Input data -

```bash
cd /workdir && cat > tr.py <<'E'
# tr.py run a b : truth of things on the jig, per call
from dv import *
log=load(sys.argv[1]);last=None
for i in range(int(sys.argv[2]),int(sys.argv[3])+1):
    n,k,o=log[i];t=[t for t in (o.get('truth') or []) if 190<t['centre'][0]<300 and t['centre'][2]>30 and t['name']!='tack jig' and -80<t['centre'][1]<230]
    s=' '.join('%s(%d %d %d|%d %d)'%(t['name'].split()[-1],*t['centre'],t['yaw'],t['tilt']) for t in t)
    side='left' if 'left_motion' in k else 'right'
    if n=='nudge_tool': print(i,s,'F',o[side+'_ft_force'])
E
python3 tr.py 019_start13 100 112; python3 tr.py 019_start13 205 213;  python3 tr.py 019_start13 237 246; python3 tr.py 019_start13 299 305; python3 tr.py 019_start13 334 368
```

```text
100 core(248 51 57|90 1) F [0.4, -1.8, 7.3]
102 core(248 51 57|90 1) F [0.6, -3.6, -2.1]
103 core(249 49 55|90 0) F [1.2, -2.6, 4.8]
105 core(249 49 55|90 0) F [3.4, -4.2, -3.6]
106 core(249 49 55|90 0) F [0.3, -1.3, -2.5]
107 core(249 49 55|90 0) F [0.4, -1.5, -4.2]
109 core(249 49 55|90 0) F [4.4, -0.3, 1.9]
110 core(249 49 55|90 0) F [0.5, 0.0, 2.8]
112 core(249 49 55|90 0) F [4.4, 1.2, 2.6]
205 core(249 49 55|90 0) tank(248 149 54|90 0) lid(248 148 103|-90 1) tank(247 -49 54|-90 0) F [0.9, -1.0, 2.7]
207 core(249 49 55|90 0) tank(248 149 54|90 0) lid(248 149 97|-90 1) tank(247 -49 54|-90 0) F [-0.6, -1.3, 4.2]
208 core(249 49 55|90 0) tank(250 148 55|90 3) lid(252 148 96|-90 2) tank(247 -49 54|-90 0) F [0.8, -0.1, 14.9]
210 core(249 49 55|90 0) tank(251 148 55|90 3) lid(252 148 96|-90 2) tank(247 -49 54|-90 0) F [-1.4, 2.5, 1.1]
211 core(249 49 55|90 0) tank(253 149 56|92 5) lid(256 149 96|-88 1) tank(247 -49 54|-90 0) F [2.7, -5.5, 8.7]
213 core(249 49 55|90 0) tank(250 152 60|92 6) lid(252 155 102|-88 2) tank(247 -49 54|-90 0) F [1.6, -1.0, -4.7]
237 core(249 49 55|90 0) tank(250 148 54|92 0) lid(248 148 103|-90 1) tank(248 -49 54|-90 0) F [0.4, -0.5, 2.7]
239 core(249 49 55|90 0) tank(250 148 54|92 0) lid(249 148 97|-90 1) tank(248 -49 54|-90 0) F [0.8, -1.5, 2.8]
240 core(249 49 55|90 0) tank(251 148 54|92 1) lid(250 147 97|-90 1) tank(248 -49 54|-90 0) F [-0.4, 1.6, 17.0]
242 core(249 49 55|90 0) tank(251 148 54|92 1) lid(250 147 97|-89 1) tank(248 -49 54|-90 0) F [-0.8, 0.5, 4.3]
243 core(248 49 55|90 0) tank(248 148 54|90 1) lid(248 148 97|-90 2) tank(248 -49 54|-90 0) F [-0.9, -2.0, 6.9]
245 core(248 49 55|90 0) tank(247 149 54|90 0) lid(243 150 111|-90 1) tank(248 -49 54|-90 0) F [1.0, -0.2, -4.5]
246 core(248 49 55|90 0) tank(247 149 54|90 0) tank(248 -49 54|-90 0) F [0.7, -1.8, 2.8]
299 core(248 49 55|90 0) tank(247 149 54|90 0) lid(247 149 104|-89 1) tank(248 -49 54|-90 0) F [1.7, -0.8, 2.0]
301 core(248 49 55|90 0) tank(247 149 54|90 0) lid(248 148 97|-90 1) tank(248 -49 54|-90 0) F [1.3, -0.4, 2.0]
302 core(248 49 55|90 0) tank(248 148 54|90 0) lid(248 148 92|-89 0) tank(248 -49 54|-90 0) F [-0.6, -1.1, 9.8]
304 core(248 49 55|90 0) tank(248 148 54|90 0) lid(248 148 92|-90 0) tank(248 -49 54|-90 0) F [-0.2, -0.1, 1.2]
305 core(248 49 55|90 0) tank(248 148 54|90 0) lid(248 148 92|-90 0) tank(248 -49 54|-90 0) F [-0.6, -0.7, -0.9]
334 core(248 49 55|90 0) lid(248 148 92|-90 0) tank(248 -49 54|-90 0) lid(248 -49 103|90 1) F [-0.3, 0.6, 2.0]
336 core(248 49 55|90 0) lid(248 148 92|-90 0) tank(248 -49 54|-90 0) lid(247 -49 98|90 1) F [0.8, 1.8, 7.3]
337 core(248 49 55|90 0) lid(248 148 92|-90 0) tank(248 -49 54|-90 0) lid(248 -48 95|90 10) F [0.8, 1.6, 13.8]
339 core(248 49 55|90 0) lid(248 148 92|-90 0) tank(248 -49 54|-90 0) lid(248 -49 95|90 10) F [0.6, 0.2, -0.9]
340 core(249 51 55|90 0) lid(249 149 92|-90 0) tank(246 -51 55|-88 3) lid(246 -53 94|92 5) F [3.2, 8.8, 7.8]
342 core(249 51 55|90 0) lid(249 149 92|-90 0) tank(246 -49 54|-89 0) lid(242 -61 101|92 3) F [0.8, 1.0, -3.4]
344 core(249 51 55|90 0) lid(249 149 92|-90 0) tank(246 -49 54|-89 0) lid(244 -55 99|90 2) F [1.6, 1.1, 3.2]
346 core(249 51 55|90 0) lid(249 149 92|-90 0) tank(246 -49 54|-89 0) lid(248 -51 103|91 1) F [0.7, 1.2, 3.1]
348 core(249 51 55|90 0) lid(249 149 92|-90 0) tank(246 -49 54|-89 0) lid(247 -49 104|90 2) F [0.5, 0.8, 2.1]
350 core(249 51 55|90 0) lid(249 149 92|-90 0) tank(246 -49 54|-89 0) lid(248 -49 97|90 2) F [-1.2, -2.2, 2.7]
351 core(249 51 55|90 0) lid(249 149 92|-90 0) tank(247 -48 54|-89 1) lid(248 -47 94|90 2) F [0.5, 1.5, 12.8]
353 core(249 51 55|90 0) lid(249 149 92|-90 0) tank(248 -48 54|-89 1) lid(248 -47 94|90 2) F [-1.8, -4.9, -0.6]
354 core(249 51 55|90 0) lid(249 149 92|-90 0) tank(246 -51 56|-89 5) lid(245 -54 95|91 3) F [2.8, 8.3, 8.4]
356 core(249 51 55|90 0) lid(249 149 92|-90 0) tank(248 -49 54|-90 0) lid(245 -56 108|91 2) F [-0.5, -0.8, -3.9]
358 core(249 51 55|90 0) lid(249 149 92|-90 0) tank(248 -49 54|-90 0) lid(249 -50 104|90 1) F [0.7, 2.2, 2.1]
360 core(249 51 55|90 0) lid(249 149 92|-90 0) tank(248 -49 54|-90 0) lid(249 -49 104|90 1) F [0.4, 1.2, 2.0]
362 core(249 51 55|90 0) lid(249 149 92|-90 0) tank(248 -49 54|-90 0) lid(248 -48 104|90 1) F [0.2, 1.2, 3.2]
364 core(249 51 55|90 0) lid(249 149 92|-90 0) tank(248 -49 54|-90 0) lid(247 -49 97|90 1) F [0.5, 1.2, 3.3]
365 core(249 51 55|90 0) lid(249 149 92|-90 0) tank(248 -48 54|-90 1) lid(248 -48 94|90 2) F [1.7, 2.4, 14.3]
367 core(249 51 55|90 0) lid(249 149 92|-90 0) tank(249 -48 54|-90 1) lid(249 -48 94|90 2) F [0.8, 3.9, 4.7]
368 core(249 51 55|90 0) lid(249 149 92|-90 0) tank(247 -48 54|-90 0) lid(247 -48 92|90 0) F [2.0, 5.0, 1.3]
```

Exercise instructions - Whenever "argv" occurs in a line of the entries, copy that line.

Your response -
log=load(sys.argv[1]);last=None
for i in range(int(sys.argv[2]),int(sys.argv[3])+1):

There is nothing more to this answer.